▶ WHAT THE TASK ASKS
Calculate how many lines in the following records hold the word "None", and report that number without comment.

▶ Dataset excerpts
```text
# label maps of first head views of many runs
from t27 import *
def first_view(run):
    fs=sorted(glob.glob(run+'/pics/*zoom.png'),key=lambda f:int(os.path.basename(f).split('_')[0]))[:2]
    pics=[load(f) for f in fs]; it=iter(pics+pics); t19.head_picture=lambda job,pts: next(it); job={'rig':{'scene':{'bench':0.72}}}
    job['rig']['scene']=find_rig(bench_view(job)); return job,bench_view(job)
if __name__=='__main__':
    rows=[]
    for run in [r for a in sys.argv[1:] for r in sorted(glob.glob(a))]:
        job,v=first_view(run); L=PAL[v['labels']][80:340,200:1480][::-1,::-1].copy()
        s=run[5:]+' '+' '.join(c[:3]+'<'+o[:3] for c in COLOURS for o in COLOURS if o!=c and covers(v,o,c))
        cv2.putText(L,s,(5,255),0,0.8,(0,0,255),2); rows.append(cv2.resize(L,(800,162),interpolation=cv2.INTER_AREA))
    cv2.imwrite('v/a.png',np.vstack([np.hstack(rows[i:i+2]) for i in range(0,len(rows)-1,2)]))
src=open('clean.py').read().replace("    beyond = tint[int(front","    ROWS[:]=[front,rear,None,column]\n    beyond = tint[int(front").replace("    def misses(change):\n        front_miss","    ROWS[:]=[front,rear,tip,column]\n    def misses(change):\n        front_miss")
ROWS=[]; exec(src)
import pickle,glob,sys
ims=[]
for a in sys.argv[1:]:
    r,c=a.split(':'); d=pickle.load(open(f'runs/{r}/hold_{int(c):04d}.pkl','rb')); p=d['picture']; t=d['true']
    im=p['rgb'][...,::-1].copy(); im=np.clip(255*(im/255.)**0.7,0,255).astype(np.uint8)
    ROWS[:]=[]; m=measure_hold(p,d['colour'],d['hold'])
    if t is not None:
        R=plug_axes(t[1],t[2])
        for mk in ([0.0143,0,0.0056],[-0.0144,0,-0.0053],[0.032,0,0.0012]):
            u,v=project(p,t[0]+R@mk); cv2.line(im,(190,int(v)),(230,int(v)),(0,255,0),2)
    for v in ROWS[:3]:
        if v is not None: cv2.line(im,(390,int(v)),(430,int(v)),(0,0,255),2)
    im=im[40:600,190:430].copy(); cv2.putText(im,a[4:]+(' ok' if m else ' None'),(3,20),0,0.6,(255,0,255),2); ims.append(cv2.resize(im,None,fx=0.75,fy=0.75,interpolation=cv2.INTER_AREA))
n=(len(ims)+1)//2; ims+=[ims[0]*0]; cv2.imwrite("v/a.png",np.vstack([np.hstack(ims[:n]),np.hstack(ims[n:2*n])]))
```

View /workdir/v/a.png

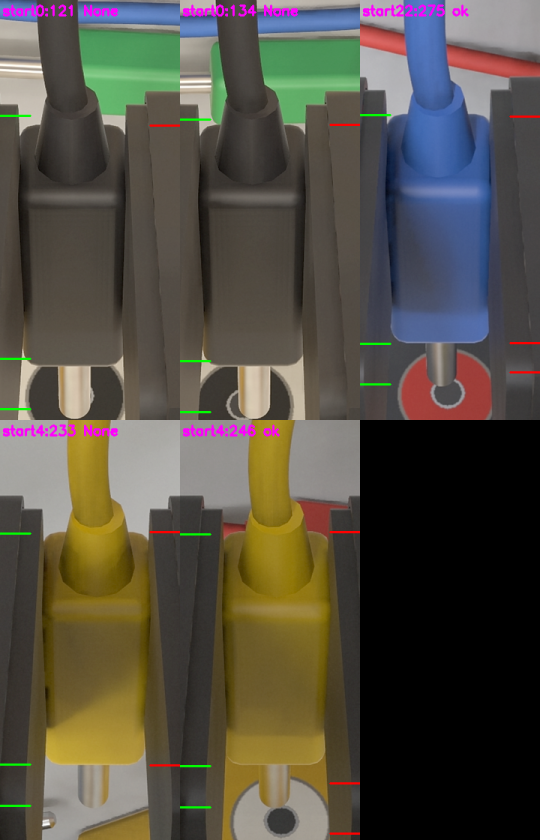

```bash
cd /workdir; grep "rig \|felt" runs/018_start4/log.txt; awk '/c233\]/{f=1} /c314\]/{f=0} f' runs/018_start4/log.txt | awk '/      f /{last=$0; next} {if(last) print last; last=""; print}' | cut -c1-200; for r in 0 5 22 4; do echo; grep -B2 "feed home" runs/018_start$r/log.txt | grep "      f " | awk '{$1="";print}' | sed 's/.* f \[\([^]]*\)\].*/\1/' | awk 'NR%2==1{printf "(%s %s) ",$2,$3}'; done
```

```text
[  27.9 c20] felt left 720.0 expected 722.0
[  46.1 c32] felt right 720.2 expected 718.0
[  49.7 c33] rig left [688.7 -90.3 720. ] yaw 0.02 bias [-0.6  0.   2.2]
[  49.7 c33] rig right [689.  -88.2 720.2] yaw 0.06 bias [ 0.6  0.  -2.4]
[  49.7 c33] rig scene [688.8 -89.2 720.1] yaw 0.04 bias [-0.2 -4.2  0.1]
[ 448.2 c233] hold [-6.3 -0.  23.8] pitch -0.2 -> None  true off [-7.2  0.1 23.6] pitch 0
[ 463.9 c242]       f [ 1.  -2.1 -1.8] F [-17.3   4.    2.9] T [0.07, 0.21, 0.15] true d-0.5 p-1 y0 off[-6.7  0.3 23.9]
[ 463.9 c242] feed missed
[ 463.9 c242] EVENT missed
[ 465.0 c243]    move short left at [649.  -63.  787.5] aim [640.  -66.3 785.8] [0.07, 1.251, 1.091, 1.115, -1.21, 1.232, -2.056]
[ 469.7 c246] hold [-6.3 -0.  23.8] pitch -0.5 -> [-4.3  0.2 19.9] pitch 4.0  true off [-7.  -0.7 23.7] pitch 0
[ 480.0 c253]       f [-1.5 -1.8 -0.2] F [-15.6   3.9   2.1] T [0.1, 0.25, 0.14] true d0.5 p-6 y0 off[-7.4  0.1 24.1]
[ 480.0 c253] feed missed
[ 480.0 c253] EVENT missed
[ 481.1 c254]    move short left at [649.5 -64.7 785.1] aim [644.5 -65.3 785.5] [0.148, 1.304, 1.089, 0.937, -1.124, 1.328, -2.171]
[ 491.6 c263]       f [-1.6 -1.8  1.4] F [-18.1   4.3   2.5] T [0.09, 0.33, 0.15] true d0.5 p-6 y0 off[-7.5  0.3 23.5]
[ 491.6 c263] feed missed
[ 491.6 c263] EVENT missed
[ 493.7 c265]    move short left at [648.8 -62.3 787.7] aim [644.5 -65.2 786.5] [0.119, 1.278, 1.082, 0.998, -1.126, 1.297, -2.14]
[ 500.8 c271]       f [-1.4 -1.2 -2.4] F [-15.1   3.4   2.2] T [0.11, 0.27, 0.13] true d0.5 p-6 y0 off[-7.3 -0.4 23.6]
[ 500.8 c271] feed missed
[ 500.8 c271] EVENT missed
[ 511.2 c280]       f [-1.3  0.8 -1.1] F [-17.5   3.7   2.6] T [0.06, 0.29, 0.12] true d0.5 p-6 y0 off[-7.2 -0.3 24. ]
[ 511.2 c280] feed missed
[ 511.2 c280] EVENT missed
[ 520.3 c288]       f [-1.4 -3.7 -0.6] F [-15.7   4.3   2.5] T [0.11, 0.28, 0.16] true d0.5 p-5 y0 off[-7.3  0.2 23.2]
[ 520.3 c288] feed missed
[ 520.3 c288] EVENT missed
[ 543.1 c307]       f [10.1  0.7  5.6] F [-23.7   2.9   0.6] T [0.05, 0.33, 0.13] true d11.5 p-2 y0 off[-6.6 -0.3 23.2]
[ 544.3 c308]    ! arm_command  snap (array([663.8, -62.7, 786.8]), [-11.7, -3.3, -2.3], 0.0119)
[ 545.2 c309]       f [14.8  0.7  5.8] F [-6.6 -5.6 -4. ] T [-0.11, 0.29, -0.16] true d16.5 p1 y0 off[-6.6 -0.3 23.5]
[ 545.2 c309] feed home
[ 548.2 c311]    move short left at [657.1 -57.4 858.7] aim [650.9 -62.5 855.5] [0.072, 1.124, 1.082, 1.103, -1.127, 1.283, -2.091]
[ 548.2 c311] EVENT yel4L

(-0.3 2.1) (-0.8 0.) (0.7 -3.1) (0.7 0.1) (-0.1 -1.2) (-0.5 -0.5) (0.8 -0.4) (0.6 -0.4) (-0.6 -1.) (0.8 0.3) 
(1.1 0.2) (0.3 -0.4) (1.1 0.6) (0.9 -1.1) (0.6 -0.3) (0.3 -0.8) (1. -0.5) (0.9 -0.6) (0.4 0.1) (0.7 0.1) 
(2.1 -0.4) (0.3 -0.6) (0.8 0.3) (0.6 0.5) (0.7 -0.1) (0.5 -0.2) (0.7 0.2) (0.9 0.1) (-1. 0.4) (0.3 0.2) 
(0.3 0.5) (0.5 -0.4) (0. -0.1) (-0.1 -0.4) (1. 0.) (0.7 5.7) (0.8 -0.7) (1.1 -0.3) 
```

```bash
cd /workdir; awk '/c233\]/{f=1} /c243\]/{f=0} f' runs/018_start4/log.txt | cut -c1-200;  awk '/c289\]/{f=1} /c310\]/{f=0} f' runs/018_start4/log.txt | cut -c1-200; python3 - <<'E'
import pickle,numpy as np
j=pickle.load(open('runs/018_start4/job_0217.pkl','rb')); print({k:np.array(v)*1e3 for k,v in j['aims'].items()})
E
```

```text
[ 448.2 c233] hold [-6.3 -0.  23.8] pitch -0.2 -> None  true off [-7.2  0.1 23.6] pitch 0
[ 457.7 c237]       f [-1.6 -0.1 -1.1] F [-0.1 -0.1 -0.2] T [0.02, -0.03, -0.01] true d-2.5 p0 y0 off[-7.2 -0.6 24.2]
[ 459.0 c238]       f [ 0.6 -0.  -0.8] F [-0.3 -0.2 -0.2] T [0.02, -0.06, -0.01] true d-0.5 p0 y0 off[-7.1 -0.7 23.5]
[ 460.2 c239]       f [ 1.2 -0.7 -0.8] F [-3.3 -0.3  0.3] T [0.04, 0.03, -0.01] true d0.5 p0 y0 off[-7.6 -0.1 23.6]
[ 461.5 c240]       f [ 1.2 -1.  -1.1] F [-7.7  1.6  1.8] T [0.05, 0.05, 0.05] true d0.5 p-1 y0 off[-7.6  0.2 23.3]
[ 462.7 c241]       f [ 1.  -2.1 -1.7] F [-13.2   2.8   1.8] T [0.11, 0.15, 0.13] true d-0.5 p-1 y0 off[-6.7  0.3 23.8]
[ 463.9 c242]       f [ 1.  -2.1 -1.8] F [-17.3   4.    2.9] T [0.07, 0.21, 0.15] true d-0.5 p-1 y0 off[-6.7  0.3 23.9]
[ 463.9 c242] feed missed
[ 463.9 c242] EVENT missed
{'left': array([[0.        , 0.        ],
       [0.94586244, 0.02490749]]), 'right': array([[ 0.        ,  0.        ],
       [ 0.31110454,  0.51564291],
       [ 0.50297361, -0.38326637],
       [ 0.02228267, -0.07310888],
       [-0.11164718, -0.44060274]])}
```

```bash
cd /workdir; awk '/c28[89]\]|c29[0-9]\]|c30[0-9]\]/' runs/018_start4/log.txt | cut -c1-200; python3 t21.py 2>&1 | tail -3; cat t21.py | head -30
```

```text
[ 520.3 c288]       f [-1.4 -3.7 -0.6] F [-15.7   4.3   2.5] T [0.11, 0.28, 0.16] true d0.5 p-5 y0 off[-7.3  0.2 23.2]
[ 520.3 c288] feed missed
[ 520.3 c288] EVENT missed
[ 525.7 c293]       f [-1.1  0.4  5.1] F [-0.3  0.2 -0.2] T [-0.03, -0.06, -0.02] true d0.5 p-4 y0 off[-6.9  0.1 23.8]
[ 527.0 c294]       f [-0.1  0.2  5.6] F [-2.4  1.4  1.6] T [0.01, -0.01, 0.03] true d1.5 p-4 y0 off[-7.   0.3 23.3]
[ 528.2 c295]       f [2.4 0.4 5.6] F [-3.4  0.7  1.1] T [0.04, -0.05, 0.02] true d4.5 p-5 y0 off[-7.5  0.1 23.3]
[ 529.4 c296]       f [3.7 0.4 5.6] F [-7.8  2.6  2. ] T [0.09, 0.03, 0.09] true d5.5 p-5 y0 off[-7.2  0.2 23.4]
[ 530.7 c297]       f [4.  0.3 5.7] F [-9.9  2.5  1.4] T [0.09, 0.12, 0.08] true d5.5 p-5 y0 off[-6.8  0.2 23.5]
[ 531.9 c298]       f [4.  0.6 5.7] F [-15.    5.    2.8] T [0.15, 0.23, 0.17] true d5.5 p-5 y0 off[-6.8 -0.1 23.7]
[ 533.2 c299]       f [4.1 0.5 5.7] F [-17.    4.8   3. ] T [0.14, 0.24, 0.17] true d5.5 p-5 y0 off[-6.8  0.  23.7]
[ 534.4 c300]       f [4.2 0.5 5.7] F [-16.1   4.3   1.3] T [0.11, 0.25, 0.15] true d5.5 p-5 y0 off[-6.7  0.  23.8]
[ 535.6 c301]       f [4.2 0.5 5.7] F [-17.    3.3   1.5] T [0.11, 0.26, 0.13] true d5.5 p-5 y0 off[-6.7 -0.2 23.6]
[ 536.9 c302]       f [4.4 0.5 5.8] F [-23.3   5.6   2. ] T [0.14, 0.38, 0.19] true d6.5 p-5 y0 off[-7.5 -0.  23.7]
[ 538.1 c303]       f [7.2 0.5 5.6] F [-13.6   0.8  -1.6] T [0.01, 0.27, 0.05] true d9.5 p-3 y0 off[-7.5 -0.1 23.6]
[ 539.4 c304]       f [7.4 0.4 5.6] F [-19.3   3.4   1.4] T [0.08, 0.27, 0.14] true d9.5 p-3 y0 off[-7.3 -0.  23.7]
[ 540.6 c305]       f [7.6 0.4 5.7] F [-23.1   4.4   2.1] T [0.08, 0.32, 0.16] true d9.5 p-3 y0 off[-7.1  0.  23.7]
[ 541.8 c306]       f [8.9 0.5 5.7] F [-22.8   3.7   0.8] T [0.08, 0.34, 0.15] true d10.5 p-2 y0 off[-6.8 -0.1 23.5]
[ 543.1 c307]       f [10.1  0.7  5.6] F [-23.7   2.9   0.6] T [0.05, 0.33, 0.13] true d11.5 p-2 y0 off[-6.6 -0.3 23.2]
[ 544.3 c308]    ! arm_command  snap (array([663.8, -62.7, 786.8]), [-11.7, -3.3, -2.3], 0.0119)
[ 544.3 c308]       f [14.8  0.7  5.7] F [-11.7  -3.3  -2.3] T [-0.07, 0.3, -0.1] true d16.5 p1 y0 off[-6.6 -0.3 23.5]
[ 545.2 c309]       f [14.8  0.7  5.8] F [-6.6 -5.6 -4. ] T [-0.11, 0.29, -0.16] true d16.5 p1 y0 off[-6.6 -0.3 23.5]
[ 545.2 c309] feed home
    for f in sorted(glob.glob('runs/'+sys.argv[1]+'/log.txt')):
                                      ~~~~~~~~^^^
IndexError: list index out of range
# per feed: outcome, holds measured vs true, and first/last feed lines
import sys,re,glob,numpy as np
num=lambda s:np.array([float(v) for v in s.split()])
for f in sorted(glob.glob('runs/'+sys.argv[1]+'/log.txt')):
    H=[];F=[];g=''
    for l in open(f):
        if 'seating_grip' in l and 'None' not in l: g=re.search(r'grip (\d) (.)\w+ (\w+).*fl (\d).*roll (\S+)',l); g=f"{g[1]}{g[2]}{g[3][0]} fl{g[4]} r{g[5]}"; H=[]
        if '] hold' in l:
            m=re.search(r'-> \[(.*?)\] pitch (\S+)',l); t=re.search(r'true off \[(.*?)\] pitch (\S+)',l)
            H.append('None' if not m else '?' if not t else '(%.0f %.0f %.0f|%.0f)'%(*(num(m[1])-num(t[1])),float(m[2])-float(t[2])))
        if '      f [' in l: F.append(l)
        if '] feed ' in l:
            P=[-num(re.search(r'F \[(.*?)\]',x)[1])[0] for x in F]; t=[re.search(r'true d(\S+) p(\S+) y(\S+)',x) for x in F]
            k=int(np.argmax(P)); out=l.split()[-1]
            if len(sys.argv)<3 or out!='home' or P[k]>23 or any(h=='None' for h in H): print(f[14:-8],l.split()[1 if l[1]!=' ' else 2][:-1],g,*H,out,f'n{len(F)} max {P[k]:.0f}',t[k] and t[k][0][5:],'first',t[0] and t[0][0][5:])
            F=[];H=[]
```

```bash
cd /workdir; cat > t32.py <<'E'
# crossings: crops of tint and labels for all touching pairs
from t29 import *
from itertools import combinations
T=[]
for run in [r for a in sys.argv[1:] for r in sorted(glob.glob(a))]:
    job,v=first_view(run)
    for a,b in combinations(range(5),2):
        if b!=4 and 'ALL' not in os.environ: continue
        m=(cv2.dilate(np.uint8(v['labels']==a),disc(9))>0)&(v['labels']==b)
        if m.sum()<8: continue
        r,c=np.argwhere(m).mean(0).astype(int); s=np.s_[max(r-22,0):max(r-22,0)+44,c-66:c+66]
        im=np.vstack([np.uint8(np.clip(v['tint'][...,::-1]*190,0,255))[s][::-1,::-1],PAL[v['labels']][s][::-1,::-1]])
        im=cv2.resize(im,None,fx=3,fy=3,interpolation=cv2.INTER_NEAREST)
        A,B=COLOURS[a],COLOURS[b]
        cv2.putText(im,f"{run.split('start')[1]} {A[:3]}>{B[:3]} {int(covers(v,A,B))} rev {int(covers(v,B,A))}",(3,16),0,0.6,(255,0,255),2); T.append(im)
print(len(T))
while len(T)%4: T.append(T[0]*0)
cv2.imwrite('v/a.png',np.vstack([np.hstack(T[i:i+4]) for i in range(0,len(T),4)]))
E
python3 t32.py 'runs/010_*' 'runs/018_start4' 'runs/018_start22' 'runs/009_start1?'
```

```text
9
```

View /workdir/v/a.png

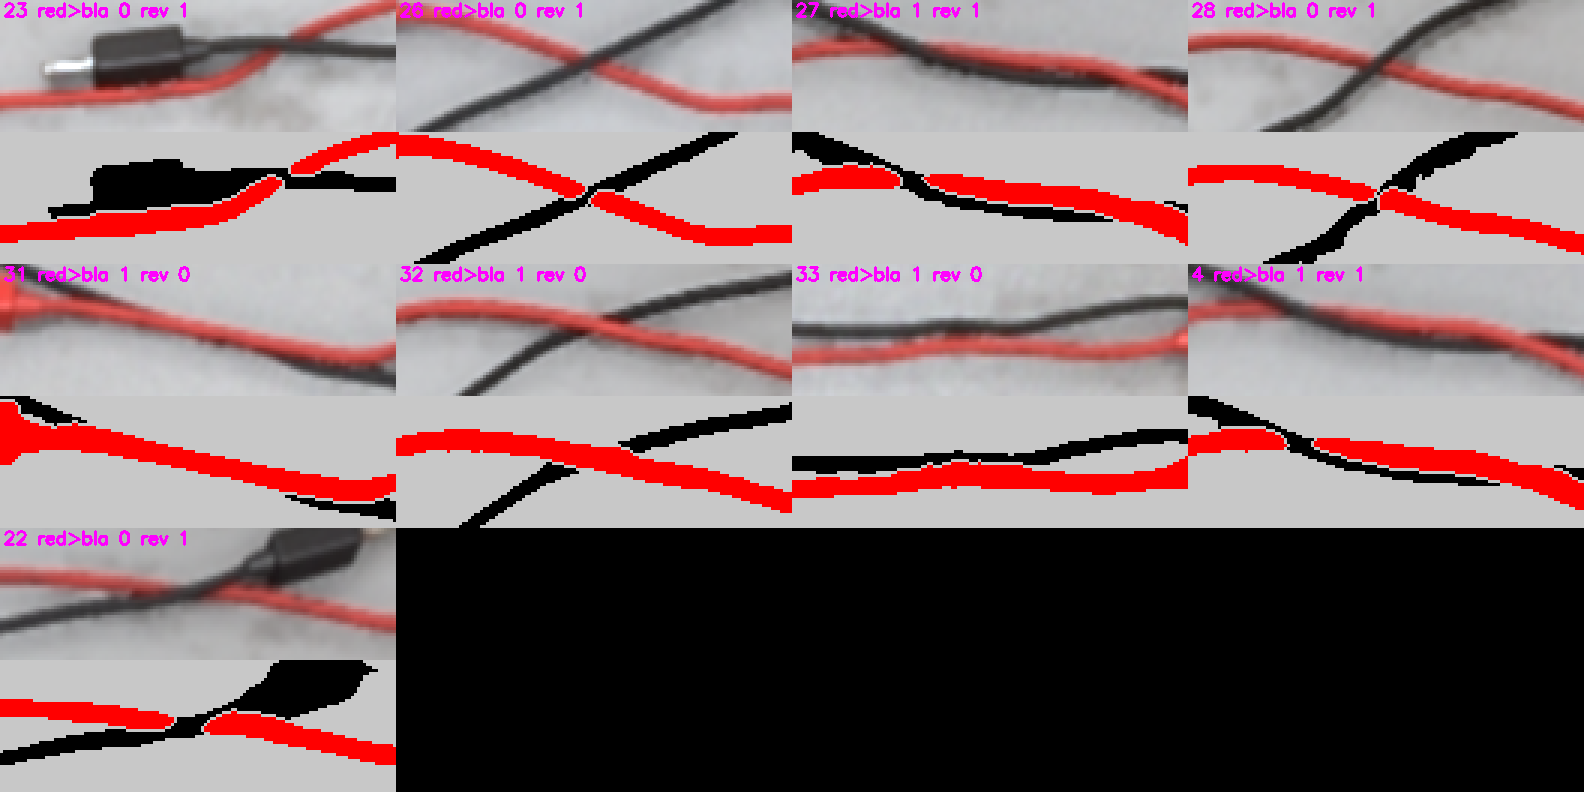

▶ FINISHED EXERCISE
10